A composer, musicologist, music director, pedagogue, Smolka belongs to the generation that entered the music scene in the 1950s.
In 1956 he graduated from Charles University in the field of musicology, and from 1960 to 1964 he undertook doctoral studies in music history under Mirko Očadlík. He also studied composition at the Academy of Performing Arts with Václav Dobiáš in 1953–1955. Karel Janeček, Smolka’s instructor in music theory, influenced his student both as an artist and as a scientist.
Since 1962 Smolka has been teaching history of music at the Department of Music History and Theory at the Music Faculty of the Academy. In 1991 he became a professor, and since 1997 he has been the head of the department. He is the author of several musicological books, e.g. Czech Music of Our Century (1961), Czech Cantatas and Oratorios (1970), The Fugue in Czech Music (1987).

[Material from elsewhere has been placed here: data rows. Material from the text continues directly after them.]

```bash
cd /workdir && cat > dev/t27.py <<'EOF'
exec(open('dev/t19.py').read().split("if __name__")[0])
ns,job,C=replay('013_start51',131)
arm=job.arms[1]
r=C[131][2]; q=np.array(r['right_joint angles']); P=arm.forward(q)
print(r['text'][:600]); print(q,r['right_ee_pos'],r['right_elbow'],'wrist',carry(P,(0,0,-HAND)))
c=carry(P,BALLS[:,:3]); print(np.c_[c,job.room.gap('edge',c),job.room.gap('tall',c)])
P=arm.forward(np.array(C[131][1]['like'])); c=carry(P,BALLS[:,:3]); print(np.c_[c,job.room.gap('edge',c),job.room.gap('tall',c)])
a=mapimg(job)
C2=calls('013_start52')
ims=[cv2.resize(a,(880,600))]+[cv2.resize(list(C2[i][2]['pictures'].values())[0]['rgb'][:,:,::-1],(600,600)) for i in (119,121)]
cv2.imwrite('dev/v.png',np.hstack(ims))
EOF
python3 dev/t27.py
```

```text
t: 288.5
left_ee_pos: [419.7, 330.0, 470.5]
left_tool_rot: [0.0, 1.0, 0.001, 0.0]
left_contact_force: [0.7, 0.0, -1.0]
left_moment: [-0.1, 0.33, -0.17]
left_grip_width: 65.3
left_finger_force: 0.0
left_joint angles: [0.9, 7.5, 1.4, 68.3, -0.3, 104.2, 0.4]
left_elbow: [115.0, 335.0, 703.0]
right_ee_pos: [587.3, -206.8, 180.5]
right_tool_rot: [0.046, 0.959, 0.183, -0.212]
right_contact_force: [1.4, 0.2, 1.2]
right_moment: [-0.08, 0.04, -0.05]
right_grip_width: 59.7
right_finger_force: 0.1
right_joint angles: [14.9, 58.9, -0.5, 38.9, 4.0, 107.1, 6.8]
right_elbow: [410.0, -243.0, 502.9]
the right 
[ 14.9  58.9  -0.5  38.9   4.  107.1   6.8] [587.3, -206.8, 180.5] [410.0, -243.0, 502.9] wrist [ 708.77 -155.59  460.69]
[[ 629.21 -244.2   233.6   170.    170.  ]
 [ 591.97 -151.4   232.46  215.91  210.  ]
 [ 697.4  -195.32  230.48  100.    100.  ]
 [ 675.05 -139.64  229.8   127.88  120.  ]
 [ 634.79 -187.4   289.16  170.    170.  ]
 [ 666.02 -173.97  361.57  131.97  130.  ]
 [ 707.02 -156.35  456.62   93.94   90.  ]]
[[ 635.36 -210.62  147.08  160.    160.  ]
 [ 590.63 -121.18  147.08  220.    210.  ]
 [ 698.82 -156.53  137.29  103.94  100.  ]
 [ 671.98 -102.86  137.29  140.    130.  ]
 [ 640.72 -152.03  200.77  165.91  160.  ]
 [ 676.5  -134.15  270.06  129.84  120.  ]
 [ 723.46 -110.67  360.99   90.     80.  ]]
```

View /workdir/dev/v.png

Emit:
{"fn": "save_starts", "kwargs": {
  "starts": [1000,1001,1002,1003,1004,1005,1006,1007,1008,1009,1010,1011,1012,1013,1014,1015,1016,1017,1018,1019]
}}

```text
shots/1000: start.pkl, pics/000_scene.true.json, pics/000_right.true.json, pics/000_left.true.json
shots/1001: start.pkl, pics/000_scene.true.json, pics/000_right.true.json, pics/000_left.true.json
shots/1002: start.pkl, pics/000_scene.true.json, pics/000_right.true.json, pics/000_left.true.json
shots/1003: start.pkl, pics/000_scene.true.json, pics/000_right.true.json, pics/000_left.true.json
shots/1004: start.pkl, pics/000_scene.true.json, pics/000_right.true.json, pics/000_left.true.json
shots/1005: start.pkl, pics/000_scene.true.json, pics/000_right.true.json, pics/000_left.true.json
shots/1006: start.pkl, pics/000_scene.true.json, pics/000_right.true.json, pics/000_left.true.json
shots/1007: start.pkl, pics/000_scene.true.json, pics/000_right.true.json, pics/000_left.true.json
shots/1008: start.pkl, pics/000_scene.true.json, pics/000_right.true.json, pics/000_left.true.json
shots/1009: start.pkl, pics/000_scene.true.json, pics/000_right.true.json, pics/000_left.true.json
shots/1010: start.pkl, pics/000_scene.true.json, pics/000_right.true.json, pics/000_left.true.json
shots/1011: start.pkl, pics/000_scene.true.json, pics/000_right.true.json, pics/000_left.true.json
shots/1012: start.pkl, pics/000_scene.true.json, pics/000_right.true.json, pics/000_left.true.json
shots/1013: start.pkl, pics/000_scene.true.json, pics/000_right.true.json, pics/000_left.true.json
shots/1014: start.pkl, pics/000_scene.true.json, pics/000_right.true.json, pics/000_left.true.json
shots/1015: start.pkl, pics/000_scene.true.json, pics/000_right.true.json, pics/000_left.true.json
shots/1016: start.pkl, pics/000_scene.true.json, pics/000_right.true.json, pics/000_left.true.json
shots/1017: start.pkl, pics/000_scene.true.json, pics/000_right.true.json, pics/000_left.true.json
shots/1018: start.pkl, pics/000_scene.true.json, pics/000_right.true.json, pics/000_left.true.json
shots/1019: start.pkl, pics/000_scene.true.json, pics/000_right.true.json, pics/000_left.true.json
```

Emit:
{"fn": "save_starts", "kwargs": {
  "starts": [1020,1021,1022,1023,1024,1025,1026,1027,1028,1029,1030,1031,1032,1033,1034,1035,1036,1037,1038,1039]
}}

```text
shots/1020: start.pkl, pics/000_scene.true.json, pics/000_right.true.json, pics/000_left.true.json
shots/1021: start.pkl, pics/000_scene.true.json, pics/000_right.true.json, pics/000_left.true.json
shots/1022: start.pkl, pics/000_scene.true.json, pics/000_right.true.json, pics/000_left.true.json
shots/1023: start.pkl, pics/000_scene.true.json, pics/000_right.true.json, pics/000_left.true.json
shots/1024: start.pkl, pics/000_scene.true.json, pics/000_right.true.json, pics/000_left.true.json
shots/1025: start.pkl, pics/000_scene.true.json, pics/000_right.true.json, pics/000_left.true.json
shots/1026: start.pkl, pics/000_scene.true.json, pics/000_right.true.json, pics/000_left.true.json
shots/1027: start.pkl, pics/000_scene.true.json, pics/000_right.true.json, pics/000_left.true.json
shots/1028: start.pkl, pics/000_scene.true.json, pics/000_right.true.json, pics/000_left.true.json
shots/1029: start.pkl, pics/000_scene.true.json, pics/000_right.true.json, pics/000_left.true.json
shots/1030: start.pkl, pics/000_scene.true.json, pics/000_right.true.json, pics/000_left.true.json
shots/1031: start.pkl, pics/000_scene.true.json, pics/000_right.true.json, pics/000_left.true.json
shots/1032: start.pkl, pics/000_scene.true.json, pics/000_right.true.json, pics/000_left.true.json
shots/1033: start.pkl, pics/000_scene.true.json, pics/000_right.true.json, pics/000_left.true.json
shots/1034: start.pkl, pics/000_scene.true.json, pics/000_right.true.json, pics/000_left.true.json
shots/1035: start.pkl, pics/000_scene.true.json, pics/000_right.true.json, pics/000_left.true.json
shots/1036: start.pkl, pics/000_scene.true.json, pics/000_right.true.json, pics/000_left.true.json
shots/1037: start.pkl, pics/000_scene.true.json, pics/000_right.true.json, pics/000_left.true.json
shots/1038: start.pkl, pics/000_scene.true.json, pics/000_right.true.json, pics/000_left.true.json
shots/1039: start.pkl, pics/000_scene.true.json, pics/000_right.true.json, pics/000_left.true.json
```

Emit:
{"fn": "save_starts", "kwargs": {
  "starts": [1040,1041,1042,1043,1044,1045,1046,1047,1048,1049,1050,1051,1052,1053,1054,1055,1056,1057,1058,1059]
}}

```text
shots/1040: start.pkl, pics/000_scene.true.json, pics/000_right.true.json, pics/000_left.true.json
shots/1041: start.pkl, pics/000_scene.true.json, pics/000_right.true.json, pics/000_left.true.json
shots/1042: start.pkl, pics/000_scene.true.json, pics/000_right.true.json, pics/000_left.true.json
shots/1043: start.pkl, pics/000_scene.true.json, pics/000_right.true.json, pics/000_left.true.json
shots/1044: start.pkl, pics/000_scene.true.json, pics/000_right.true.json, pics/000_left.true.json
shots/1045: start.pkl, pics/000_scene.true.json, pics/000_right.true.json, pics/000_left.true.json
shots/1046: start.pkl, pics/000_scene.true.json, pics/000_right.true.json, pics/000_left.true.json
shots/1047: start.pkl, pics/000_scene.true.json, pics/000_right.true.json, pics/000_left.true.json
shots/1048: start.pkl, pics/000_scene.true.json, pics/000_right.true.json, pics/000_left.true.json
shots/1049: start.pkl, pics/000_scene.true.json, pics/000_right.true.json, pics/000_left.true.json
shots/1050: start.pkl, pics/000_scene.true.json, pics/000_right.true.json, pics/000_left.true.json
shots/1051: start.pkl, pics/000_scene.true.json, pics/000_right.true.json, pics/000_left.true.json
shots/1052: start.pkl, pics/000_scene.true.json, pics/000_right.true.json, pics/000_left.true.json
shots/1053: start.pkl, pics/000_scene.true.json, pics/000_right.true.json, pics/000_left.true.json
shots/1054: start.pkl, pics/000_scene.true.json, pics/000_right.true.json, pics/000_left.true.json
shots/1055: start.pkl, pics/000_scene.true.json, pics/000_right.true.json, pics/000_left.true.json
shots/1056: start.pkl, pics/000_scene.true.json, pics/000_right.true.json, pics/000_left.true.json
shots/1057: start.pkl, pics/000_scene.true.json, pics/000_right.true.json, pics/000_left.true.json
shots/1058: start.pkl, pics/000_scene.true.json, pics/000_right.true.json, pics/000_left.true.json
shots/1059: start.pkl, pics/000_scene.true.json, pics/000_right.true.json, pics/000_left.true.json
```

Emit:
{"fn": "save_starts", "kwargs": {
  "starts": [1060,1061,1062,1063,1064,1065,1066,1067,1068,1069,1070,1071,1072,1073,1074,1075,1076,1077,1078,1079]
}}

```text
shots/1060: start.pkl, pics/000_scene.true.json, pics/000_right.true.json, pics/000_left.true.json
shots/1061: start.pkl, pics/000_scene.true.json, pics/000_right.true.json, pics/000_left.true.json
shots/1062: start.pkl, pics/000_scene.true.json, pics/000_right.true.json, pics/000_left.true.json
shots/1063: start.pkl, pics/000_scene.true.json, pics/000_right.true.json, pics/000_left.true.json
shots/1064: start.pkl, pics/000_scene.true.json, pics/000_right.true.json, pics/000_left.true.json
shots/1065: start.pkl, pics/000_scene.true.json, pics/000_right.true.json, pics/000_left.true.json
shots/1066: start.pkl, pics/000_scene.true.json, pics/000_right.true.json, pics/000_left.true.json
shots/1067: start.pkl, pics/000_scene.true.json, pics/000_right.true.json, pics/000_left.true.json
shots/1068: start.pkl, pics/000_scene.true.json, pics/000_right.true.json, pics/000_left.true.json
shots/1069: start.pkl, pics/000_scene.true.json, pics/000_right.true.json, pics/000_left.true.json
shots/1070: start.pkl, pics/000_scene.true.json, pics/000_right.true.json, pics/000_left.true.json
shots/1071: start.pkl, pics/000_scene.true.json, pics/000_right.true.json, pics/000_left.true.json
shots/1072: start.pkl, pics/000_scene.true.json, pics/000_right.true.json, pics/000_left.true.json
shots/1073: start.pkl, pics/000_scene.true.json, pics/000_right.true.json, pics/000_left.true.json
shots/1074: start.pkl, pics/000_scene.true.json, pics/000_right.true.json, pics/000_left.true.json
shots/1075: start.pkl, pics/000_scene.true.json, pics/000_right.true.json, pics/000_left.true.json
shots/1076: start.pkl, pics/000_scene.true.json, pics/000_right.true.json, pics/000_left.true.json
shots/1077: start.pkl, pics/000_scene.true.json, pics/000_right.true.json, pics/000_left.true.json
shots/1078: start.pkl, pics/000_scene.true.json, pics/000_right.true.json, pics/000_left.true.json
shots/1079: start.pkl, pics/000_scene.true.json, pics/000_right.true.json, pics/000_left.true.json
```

He also concerns himself, among others, with the work of Bedřich Smetana, and has published many essays and reviews in music magazines. In the years 1960–1962 he worked as the chief dramaturge of classical music for Supraphon, and from 1970 to 1972 he assumed a similar position in Panton.
As a music director he has masterminded several hundreds of recordings, and in 1994 he established music direction as a field of study at the Music Faculty of the Academy of Performing Arts. Between 1996 and 2001 he was engaged as a dramaturge by the Czech Philharmonic Orchestra.
As a composer, he initially drew on V. Novák and B. Bartók, later on he became influenced by Neo-Classicism and the avant-garde of the so called New Music. He has also applied himself on a long-term basis to editing historical compositions, focusing on the 18th-century Czech music for organ. He has, for instance, revised fugue suites by Czech anonymous authors of the 18th century. Of quite some significance are Smolka’s editions of works by the Czech Baroque composer Jan Dismas Zelenka.